Consumerism Reports: My $199 Orb

Will it heal me?

Woman in white holding The Reflect Orb in front of her.
IMAGE CREDIT: REFLECT
hello orb
Consumerism Reports

Welcome to Consumerism Reports, a recurring series about all of Claire Carusillo’s devices and products. I, Kelly Conaboy, am taking over for Claire this week to talk about my orb.

Every little girl dreams of her future orb. Will it be porcelain, glass, or bubble? Will it float, or sit atop a scepter? Will it allow us to see events currently taking place elsewhere, or will it allow us to see events of the future? Or events of the past? Or events that are of neither the future nor the past, but which are merely a fiction used to threaten and coerce a frightened soul we’ve captured, which I think happened in the Wizard of Oz?

My orb, as it turns out, is meditative. It came to me like a dream, via promotional email. The Reflect Orb, which retails for $199, is a “new very unique biofeedback-based product that helps guide the user toward relaxation,” says Reflect. “It can be used daily to find your way to calm in this increasingly manic world.” Finally … my orb had found me.

CREDIT: REFLECT

Why did the gods send me this orb in particular, out of all the world’s precious orbs? Well, it could have something to do with the fact that, even though I have been given one of humanity’s easiest lives, I am stressed to the absolute maximum 100 percent of the time. No matter what I’m doing — typing, sitting, watching reality television — my jaw is clenched and my mood is strained. As I sit stone-faced looking at one of my three main screens, my inner monologue is in a perpetual state of:

OH NO!!!!!!

Indeed, I could use a little relaxation in this, yes, increasingly manic world.

What you do with the Reflect Orb is: hold it. I learned this during an “onboarding” session with a Reflect representative and a Reflect tech specialist. During the session they explained how to sync my orb with my cell phone, so its orb data might download there like wireless magic. I completed this task flawlessly. It seemed my orb journey was off to an auspicious start …

To use the orb, the orb user places her fingers on the orb’s biofeedback finger ridges. Then, a lighted circle on top of the orb alternates (or “breathes” in orb terminology) between various colors, to represent the orb user’s current degree of calmness. The degree is measured by her physiological activity (heart rate and muscular tension), and her physiological activity is measured by those biofeedback ridges. Here is what the colors mean:

Turquoise: Relaxed
White: Calm
Blue: Alert
Purple: Tense

The orb does not move or make any noise during an orb session, or just about ever, except for when it is sending your orb data to your cell phone, at which point it vibrates. The orb’s instructions, beyond holding it, are to breathe. It is essentially an object to hold while you attempt to calm yourself down through breathing. At the end, the object tells you whether or not you succeeded, via a report sent to an app.

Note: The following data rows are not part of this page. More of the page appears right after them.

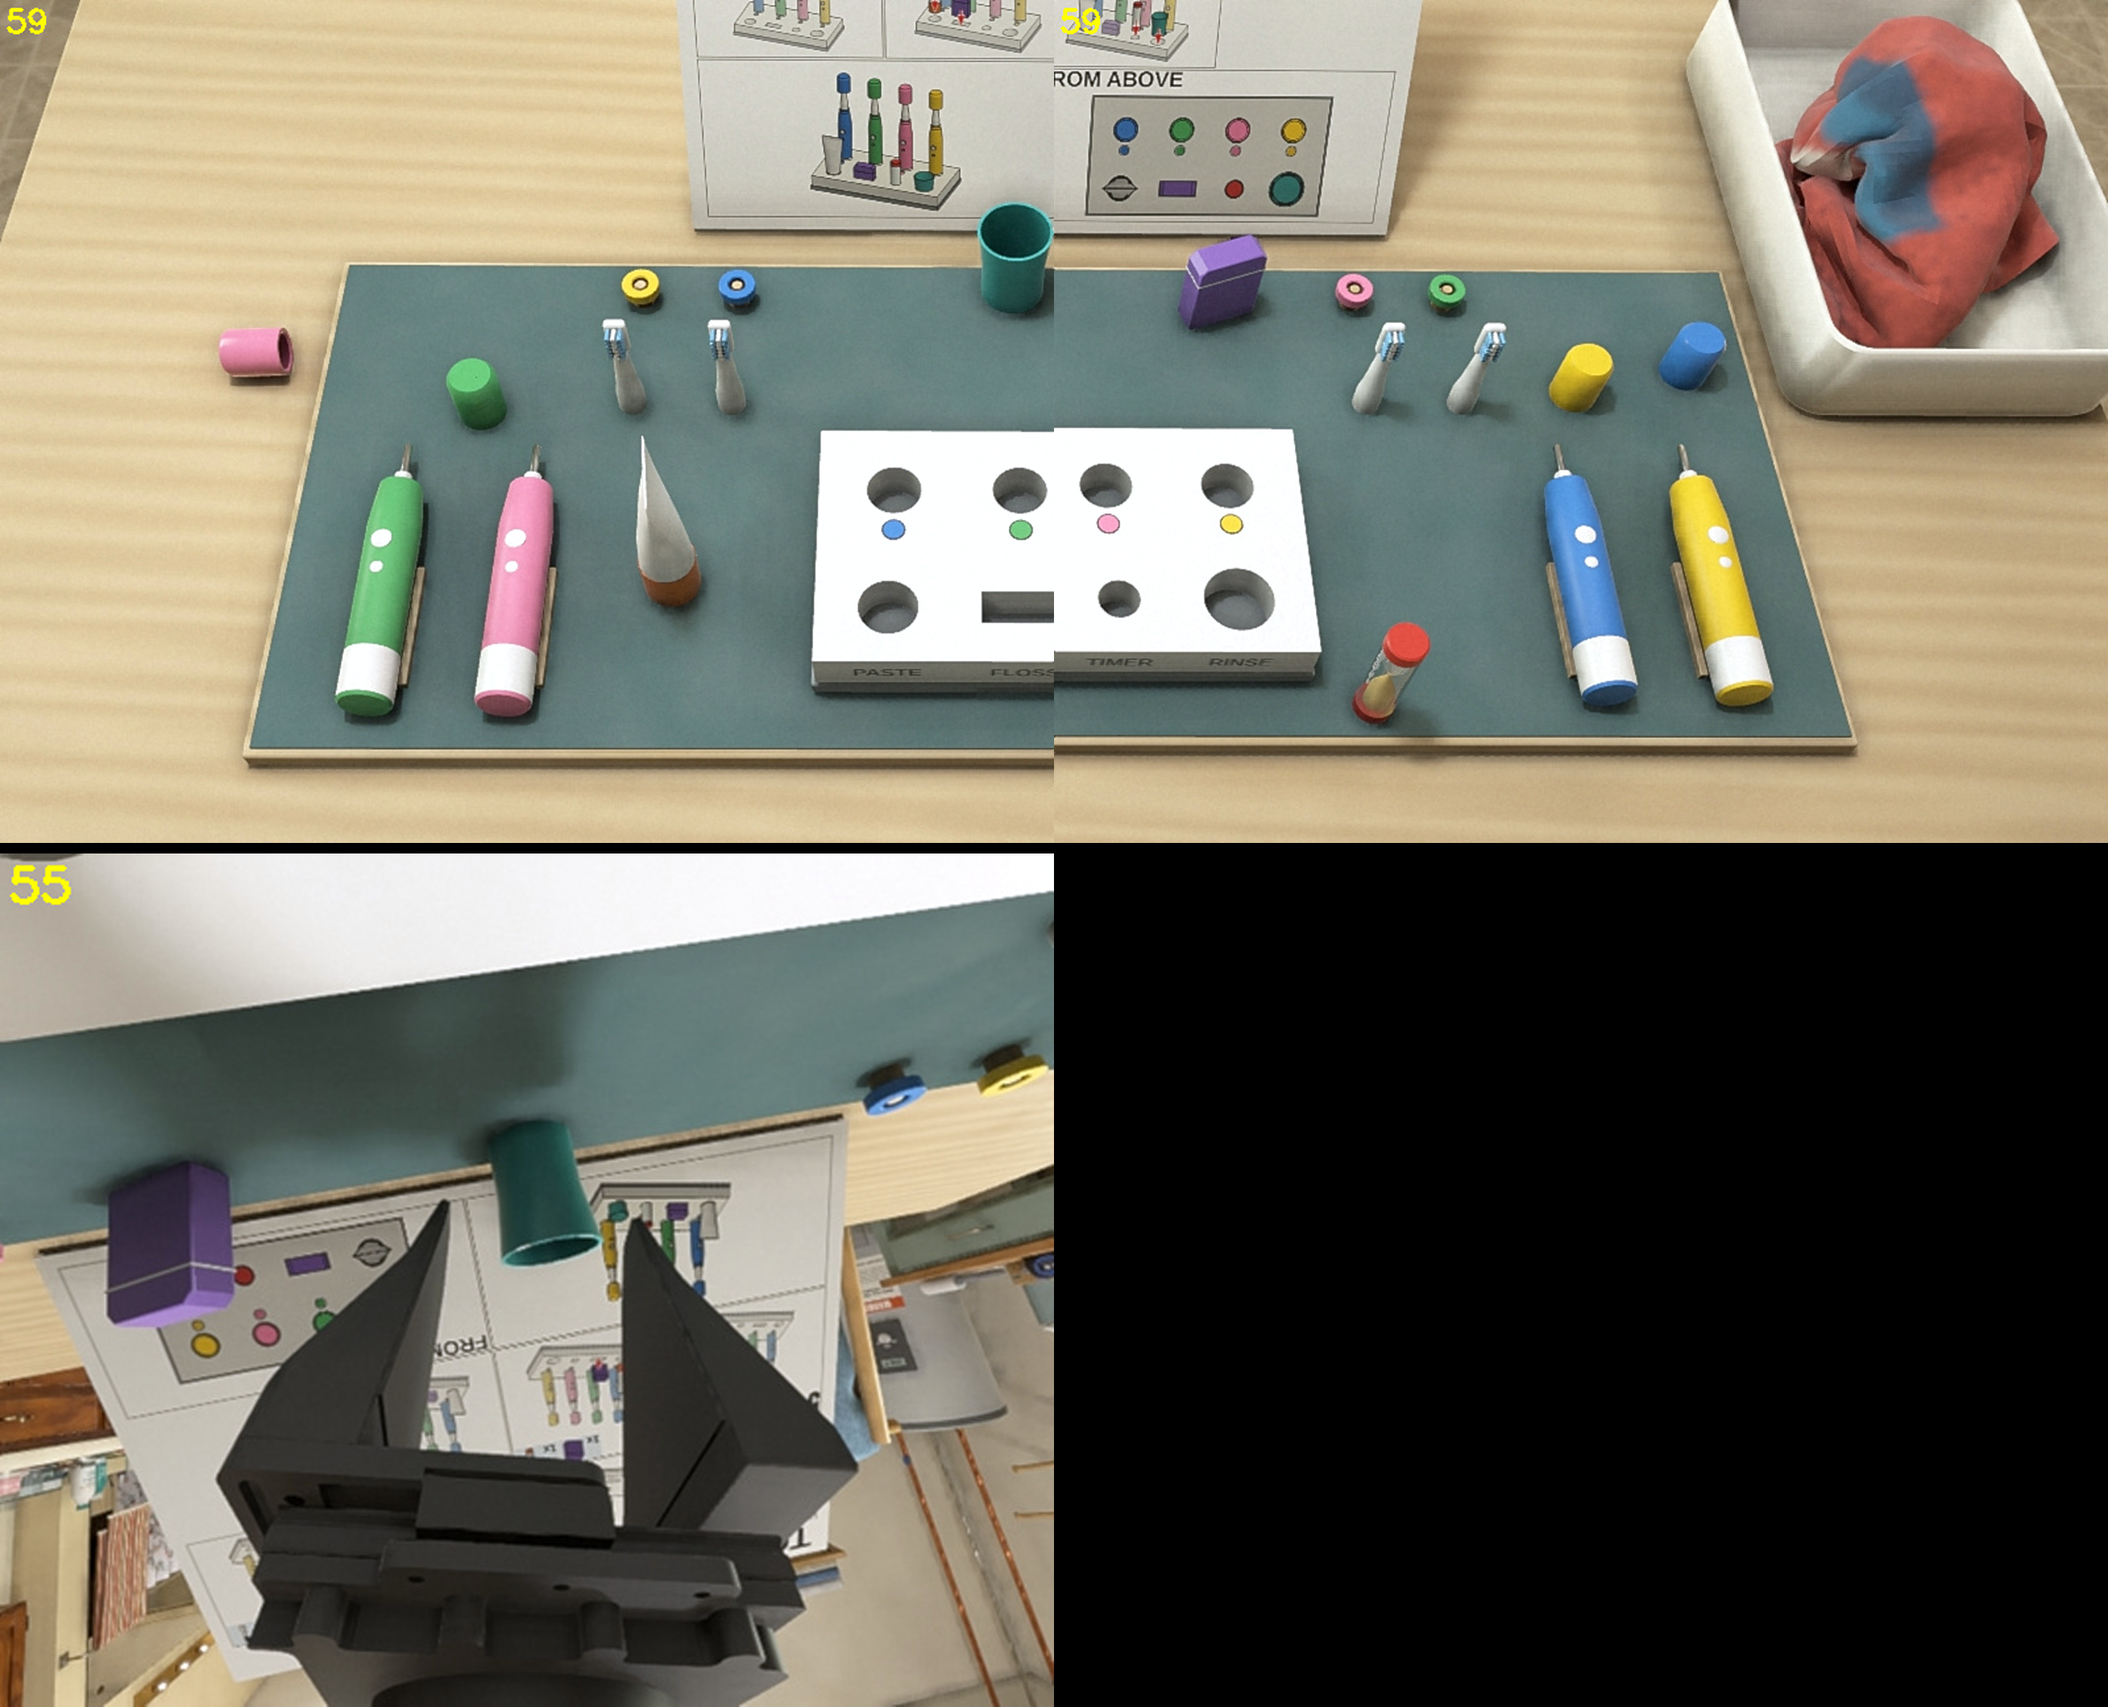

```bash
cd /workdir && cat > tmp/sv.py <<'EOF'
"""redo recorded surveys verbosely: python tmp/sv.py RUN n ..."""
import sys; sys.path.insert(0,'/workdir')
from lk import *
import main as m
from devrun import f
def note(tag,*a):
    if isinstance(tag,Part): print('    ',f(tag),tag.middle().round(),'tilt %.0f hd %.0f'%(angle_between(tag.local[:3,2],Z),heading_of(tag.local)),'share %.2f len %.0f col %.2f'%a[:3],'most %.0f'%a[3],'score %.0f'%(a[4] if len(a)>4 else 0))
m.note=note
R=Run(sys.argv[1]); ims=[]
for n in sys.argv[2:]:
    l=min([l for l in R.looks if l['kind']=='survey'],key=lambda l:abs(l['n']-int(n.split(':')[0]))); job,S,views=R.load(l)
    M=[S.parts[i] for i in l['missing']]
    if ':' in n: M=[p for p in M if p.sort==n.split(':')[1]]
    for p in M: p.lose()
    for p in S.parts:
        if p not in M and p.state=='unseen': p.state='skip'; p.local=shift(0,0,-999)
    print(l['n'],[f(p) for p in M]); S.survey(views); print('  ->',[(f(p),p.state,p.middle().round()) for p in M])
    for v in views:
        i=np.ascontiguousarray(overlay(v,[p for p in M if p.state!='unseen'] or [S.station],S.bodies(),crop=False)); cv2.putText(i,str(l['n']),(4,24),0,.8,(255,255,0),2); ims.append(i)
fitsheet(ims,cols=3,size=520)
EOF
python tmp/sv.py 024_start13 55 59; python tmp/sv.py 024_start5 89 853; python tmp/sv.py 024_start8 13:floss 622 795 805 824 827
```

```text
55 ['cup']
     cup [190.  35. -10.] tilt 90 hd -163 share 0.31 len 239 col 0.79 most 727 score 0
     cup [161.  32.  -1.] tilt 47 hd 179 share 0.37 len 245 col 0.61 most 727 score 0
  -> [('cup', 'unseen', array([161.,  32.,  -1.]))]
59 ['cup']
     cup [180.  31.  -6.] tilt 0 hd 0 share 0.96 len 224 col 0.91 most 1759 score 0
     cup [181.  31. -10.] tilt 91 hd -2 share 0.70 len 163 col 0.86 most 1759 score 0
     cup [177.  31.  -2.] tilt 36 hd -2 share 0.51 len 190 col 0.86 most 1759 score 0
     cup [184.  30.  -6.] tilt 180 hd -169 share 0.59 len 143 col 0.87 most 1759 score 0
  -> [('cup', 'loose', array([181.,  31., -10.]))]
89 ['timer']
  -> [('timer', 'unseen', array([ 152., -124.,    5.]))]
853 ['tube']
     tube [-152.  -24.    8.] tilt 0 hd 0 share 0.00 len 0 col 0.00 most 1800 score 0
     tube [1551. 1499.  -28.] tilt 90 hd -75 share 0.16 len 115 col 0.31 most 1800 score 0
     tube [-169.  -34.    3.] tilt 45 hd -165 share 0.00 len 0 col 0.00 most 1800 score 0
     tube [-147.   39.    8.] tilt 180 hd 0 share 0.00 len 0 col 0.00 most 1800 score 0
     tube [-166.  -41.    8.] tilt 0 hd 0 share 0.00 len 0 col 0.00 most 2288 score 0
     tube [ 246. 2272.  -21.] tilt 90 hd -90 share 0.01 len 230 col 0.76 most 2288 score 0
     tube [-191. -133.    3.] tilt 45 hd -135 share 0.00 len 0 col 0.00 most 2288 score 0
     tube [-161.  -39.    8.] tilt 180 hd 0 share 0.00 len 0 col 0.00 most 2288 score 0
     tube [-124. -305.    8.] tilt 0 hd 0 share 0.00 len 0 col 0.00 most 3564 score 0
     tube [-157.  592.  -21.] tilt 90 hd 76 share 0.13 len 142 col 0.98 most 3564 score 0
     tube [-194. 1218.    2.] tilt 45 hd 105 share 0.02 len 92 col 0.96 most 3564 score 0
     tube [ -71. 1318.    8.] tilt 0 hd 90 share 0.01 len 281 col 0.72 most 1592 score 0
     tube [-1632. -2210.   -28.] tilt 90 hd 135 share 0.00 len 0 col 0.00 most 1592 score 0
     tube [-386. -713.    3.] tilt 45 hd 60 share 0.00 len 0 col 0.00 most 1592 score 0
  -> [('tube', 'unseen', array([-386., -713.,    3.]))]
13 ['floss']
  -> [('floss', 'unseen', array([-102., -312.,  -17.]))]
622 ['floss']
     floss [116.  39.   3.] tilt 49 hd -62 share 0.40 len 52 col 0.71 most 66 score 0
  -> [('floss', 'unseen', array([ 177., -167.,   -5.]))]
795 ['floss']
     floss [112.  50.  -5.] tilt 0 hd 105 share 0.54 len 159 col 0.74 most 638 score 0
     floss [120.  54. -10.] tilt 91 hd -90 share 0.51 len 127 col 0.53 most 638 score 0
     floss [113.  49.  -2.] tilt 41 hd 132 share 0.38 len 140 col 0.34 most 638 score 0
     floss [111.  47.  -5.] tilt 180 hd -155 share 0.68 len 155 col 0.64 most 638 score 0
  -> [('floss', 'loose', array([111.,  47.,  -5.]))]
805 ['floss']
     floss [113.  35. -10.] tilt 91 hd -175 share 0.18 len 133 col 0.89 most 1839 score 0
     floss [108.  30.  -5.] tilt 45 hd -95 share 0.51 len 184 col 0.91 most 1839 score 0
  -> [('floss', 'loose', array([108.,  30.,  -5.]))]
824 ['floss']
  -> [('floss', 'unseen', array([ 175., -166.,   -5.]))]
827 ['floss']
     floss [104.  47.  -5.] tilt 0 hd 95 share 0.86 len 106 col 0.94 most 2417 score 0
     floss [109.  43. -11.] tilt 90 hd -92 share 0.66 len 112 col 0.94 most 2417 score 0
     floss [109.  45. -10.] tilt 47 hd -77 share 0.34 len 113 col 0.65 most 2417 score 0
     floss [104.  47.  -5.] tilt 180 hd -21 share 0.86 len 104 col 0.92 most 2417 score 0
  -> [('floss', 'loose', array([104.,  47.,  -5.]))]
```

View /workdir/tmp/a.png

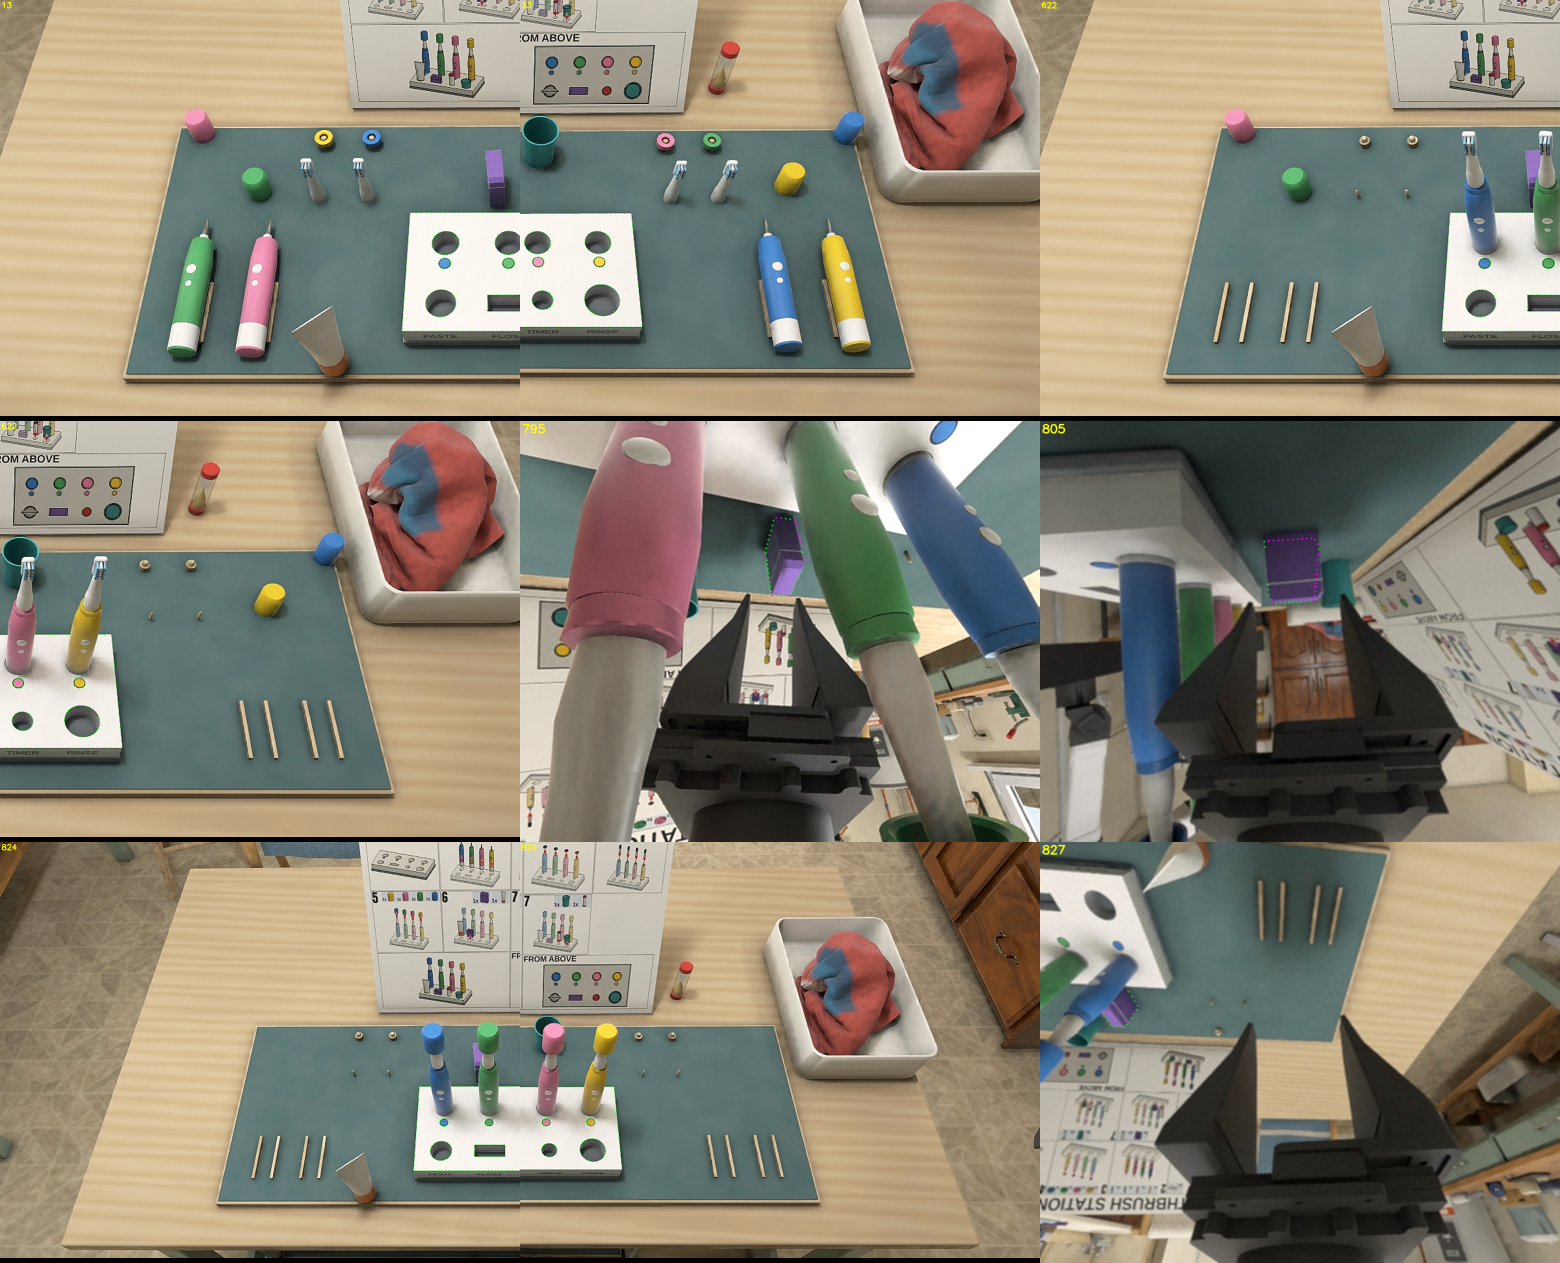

I think part of the idea with the orb is that you’re supposed to watch how your degree of calmness changes as you sit and breathe, but watching the orb’s light cycle through non-calm colors did not make me calm; it made me unhappy and mad, which I already am at all times. So I decided I would use my orb exclusively with my eyes closed. That way, it would be a surprise to find out whether or not I was ever calm. Fun :) Here are the results of my first session:

As you can see, during my 11 minutes of orbing, I was calm for a total of 42 seconds. This was surprising, as the number of seconds for which I felt calm was 0. In subsequent sessions, as I held my precious orb and breathed, I watched my amount of app calmness climb. (My body calmness remained steady at 0.)

After a few sessions during which my amount of calmness supposedly increased, I decided to test my orb. To do so, I held it with my eyes open while watching the Today show. The segment was about a group of conservationist teenagers attempting to rebuild some section of devastated rainforest somewhere. At the end of the segment, one of the Today show hosts said something like, “You know, it isn’t too late. We all have to plant more trees.”

While I watched, I thought about whether this host was thinking about something specific when she said “it isn’t too late.” It isn’t too late to what? Stop the destruction of our planet? Stop our own extinction? “Save the rainforest”? A dark thought for the Today show, and likely an incorrect one. The world is in a downward spiral, in just about every imaginable way, and despite our best efforts, if those were to be given, which they are not, I don’t think we’d be able to slow its descent. Even the near future is terrifying to consider, let alone the future in the medium distance. Then I looked at my orb session:

Well, I guess I’m pretty calm about it, anyway. Thank you, orb!